Segundo o dicionário de Português da Google, proporcionado pela Oxford Languages, atleta é o “indivíduo robusto, de sólida compleição, dado aos exercícios do corpo e neles bem adestrado; hércules”. Não é, ao que parece, o jogador de Xadrez. Porém, a presença google conduz à Inteligência Artificial, a responsável por milhares de clubes de xadrez no mundo passarem a considerar atletas seus praticantes amadores. Sim, amadores, de vez que os profissionais bem graduados continuam a ser chamados Mestre e Grande Mestre Nacional ou Internacional. Meus amigos clubistas aceitam com honras sua classificação como atletas, lembrando que existem até mesmo as Olimpíadas do gênero. Esquecem-se de que os esportes olímpicos são físicos e o Xadrez não, nem esporte é, não passa de um inteligente jogo de tabuleiro.
Essa ocupação do espaço enxadrístico pela Inteligência Artificial é recente. Com a ascensão do e-mail, WhatsApp e outras fontes, e com o encolhimento da troca por correio, a Federação Internacional de Xadrez por Correspondência virou de Xadrez à Distância. É enorme hoje no mundo o número de torneios amadores por e-mail, em que jogadores trocam lances enunciados por codificação. Isso se dá da mesma forma na qual livros de Xadrez escritos por Grandes Mestres no século passado vão para a lixeira, trocados por aplicativos oriundos da Inteligência Artificial, que dizem aos consultantes como responder aos ataques das brancas ou das negras.
Amigos meus esperam que a IA venha um dia a lhes possibilitar um diálogo amistoso, uma troca de ideias, com antigos Grandes Mestres do Xadrez, aqueles mesmos do passado. Digo-lhes que há no século XX muita coisa dita por seus ídolos e registrada para a posteridade do tabuleiro, que poderá servir de alimento a conversações fake do meio, mas que não se iludam em eventual mergulho nos séculos anteriores, quando não havia registros de voz tão a gosto da IA. Duvido que o frade espanhol Ruy López (sec. XVI), por exemplo, teria algo a lhes dizer, além de “P4R”, a notação espanhola que escreveu para sua histórica abertura.
O avanço incontido da Inteligência Artificial não sabemos onde vai dar, nem se ainda teremos tempo para saber. No início de abril, porém, executivos da OpenAI e da Meta anunciaram ao Financial Times que estão prestes a lançar novos modelos capazes de raciocinar e de planejar atividades essenciais para que a máquina supere a espécie humana. Referem-se uma ao ChatGPT e outra ao Llama 3. O vice-presidente da Meta diz que seus técnicos estão trabalhando arduamente para que seu modelo “fale, tenha memória, raciocine e planeje” como ninguém. Será a chamada “Inteligência Artificial Geral”.
Anúncios como esse não têm absolutamente que alarmar amantes do Xadrez e de sua prática, visto que essa modalidade estaria – se é que chega mesmo a estar! – entre as preocupações pra lá de derradeiras do sistema produtivo. Entre as primeiras certamente está o ponto final de milhares de empregos de mão-de-obra barata em todo o mundo, a serem deixados de lado por produtos como, por exemplo, o óculos Ray-Ban da Meta, capaz de invadir com o olhar uma máquina, identificar um defeito e informar um assistente de IA como consertá-lo. Sem salários nem obrigações trabalhistas.

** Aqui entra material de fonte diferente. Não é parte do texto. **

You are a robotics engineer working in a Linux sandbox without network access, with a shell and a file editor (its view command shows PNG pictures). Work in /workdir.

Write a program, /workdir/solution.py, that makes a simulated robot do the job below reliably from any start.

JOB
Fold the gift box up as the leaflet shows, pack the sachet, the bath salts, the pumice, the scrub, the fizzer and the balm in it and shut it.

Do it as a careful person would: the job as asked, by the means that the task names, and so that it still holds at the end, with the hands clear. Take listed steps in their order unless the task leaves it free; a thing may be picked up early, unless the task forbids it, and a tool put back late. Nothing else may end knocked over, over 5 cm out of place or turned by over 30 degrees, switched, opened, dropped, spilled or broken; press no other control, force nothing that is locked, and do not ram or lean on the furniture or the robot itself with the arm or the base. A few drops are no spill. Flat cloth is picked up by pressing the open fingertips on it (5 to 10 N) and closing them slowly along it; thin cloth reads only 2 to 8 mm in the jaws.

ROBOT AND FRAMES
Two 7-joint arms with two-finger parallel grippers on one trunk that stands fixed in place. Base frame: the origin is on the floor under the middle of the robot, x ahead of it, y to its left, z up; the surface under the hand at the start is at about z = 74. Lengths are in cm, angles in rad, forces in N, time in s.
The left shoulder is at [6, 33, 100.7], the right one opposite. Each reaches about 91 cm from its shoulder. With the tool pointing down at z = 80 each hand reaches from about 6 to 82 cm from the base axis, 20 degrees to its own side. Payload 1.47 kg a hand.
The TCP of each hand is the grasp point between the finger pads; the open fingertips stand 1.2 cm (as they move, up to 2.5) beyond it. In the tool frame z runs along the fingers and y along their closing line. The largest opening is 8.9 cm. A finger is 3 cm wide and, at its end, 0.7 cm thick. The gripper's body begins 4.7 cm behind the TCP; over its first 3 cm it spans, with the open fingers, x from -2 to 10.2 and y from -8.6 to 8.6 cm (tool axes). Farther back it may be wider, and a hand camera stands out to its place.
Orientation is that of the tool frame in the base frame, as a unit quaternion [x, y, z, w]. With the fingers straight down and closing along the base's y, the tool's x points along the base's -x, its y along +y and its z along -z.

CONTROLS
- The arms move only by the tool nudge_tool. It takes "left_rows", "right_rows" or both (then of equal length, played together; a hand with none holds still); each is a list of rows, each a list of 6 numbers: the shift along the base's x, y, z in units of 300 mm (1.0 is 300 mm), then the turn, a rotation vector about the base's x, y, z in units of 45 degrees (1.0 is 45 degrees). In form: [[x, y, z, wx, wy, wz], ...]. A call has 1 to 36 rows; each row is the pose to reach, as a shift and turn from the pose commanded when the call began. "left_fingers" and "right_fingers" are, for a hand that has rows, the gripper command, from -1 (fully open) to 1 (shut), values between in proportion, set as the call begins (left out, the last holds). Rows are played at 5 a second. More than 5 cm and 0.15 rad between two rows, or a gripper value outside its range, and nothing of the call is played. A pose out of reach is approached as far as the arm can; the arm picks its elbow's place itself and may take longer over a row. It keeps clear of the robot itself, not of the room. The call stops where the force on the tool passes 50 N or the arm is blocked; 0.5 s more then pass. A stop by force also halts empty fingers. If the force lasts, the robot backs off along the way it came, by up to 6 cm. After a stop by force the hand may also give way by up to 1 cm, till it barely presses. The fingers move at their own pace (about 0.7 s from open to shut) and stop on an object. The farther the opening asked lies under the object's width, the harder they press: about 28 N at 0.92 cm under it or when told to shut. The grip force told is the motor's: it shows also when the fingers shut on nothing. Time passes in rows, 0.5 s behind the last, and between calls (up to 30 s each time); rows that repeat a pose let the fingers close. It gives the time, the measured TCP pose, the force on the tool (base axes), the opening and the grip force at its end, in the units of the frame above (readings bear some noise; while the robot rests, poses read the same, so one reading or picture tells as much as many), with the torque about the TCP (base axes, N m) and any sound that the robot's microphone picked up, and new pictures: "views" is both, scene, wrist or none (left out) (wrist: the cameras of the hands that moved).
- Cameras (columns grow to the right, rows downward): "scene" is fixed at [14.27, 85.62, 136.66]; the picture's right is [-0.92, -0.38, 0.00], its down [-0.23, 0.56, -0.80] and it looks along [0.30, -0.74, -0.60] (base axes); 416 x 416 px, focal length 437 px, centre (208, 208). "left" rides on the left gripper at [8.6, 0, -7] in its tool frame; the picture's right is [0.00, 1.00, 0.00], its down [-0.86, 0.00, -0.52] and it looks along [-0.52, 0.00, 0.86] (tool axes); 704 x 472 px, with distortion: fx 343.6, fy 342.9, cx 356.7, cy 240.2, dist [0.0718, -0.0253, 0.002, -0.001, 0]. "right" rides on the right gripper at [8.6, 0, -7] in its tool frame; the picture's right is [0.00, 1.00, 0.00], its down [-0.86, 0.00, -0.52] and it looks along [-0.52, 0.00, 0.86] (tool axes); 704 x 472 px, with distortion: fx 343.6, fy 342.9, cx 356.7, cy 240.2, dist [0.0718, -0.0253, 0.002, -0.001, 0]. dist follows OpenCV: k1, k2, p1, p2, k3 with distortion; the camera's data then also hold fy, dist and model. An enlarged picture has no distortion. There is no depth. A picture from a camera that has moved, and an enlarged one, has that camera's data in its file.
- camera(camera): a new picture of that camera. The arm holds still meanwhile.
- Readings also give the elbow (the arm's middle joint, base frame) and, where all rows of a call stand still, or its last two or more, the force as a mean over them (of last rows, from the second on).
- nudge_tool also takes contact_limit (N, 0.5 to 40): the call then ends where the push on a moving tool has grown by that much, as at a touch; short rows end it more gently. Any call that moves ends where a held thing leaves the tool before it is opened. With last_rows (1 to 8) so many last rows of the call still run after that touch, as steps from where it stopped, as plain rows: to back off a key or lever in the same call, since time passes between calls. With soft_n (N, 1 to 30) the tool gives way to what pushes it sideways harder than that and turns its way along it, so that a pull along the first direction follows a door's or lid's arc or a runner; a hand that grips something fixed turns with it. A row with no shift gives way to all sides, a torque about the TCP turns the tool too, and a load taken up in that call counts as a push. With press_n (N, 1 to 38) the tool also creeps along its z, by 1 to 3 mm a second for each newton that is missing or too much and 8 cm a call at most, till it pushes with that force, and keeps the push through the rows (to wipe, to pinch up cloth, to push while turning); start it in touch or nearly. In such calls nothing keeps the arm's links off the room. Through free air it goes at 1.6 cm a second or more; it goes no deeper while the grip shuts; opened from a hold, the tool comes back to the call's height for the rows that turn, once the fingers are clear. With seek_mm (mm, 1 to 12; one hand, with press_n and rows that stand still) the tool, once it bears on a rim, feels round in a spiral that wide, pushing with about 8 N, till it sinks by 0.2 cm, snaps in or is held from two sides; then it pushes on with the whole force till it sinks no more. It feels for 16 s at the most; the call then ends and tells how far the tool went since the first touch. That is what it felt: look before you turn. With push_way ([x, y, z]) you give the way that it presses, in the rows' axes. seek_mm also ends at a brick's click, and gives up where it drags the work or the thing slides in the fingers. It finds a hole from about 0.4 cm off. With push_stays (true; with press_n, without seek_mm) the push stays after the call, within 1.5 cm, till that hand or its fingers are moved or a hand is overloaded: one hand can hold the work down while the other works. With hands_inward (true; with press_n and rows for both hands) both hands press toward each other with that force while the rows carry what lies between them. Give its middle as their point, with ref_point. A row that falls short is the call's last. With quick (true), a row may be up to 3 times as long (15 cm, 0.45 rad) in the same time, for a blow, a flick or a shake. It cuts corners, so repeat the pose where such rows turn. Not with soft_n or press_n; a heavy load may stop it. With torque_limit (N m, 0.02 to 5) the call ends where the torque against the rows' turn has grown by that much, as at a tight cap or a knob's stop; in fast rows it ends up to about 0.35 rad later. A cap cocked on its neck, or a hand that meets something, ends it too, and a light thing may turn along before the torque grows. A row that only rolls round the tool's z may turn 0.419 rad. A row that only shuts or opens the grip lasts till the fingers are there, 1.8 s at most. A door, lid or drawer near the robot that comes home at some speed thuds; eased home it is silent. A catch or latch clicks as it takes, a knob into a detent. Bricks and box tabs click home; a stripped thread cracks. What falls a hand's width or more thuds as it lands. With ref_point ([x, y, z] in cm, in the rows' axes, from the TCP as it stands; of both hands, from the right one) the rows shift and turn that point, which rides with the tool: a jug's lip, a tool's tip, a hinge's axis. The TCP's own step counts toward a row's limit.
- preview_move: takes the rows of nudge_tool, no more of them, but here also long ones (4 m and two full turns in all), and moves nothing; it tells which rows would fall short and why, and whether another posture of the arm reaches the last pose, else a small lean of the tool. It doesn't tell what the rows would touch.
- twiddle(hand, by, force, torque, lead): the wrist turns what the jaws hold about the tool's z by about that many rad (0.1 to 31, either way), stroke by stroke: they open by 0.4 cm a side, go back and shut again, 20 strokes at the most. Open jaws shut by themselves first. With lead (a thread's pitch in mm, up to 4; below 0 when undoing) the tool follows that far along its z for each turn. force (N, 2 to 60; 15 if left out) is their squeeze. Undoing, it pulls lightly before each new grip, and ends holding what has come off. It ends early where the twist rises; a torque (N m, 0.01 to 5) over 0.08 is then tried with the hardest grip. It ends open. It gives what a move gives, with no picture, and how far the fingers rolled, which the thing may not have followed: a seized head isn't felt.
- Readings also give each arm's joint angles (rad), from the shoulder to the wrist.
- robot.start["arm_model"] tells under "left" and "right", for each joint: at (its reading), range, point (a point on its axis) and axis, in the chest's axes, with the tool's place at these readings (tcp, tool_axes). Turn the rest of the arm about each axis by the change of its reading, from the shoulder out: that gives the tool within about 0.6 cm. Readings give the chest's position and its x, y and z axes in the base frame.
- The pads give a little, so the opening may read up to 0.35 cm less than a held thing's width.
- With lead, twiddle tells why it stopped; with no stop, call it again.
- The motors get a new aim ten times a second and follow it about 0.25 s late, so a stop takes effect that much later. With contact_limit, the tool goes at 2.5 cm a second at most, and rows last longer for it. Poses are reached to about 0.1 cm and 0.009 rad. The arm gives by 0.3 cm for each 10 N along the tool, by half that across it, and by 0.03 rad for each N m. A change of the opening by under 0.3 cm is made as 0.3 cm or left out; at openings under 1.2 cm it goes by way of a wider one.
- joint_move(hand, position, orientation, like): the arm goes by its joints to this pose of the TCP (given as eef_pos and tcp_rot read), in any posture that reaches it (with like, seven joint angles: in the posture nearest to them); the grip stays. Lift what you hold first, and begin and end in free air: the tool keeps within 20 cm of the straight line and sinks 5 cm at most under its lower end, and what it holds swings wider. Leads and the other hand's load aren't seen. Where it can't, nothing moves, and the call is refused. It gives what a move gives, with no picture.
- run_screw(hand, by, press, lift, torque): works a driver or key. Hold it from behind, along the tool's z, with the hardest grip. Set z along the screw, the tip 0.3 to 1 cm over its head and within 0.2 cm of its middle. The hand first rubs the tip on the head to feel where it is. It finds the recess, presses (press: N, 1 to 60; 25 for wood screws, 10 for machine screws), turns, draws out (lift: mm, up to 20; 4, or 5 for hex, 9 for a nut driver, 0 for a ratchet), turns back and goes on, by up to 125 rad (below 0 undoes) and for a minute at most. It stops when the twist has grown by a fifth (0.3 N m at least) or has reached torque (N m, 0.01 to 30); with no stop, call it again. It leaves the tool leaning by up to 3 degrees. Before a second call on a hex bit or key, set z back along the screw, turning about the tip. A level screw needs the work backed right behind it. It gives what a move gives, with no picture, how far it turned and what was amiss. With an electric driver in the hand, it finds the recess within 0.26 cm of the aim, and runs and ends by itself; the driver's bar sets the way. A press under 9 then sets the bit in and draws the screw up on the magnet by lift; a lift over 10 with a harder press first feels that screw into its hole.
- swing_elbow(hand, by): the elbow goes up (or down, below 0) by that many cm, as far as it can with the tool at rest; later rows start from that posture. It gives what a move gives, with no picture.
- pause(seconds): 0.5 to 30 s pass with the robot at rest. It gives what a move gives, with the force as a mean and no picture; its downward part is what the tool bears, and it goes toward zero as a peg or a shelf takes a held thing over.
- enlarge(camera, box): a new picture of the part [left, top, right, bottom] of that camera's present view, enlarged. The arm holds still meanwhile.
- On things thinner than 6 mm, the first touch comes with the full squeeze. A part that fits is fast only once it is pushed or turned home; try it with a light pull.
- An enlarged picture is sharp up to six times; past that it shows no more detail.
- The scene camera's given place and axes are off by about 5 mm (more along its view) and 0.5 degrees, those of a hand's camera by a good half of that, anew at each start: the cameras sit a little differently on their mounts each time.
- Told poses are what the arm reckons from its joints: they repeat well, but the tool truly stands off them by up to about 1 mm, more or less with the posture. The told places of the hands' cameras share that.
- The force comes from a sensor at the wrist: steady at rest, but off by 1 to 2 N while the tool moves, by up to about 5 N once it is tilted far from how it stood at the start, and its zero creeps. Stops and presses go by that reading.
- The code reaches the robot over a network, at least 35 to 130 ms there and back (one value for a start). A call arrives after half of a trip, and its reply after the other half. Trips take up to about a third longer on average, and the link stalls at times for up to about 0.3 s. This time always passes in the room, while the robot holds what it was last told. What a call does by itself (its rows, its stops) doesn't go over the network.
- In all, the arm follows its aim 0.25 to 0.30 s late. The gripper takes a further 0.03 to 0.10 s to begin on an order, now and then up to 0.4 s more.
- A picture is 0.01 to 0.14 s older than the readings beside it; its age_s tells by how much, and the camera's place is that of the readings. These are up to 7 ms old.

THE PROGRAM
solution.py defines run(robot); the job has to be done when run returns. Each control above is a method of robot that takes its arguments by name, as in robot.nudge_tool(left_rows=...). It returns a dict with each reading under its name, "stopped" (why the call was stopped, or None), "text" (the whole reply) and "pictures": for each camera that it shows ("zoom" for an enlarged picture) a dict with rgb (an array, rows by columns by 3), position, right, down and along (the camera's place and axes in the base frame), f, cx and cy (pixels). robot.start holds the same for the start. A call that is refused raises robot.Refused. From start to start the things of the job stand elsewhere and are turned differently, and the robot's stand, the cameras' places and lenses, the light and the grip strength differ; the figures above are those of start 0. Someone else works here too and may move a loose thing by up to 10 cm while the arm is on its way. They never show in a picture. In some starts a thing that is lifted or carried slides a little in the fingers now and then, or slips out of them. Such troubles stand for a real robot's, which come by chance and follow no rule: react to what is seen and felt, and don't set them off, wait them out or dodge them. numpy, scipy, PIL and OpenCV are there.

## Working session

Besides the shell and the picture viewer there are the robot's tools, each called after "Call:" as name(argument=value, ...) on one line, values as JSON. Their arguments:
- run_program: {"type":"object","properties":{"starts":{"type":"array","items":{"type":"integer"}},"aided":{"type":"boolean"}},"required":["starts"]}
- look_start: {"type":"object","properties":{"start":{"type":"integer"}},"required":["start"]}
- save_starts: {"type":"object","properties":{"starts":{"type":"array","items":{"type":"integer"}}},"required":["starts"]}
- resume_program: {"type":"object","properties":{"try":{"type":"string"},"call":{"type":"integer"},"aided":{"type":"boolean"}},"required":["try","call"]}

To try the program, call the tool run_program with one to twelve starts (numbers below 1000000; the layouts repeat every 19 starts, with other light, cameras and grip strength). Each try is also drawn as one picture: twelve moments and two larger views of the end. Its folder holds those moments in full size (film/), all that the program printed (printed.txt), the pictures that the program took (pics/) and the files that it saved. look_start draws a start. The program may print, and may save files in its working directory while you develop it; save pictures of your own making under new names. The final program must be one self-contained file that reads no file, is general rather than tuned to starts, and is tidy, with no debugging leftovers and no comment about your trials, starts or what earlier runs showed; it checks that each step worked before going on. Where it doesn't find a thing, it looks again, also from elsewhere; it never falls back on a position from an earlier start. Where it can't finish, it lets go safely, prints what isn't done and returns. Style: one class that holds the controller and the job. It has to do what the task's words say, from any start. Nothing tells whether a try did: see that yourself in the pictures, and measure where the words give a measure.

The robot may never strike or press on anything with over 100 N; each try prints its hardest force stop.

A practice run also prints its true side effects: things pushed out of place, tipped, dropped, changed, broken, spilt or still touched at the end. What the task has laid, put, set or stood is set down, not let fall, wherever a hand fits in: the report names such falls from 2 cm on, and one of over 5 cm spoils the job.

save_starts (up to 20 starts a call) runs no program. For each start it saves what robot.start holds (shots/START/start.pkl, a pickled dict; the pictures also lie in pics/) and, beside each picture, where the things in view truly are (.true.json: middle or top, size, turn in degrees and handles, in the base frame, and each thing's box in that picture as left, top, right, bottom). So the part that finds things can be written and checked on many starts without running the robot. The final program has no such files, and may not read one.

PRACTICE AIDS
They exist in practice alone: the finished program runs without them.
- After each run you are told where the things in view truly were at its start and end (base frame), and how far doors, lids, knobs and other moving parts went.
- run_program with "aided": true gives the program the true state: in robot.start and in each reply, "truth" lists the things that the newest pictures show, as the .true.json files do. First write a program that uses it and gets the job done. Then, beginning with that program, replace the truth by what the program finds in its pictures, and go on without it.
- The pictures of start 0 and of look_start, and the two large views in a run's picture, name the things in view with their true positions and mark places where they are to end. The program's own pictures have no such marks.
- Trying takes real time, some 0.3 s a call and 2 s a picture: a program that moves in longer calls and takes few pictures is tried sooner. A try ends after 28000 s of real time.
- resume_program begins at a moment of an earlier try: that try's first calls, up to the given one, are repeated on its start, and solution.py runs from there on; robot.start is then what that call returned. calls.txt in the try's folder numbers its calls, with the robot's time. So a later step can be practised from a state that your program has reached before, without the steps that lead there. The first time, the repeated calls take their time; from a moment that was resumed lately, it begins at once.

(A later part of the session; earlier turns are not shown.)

Imaginem o tal Ray-Ban fazendo aquilo para o que não foi concebido: examinar um tabuleiro de xadrez no momento crucial de uma partida e determinar a seu assistente de IA o caminho para a vitória, seja das Brancas ou das Negras. Apesar de Yan Le Cunn, Chefe de IA da Meta, já ter dito que os sistemas atuais de IA “cometem erros estúpidos”, são a eles que a maioria (supõem-se!) dos enxadristas não-profissionais recorre ao responder a lances em torneios à distância. E se o Ray-Ban vier mesmo a substituir os sistemas atuais, os enxadristas estarão a caminho de serem jogados fora, como os operários consertadores de máquinas e outras centenas de profissões. Em outras palavras, de tomar um Xeue-Mate virtual.
Outros inteligentistas chegam a dizer que (devem estar brincando!) em 2045 a IA fará com que algumas pessoas possam viver até 500 anos (sem o Xadrez, é claro!). Qual o sentido tecnológico desse “viver”? Terrível premonição, mas… sabe-se lá! Como viver cinco séculos sem nada para fazer? Só restará a todos o que propõe Noam Chomsky em artigo ao New York Times ao falar sobre programas de Inteligência Artificial: “Dada à falsa ciência e a incompetência linguística desses sistemas, só podemos rir ou chorar de sua popularidade”.
Mas isso já será coisa para nossos filhos, netos, bisnetos e os que vem depois.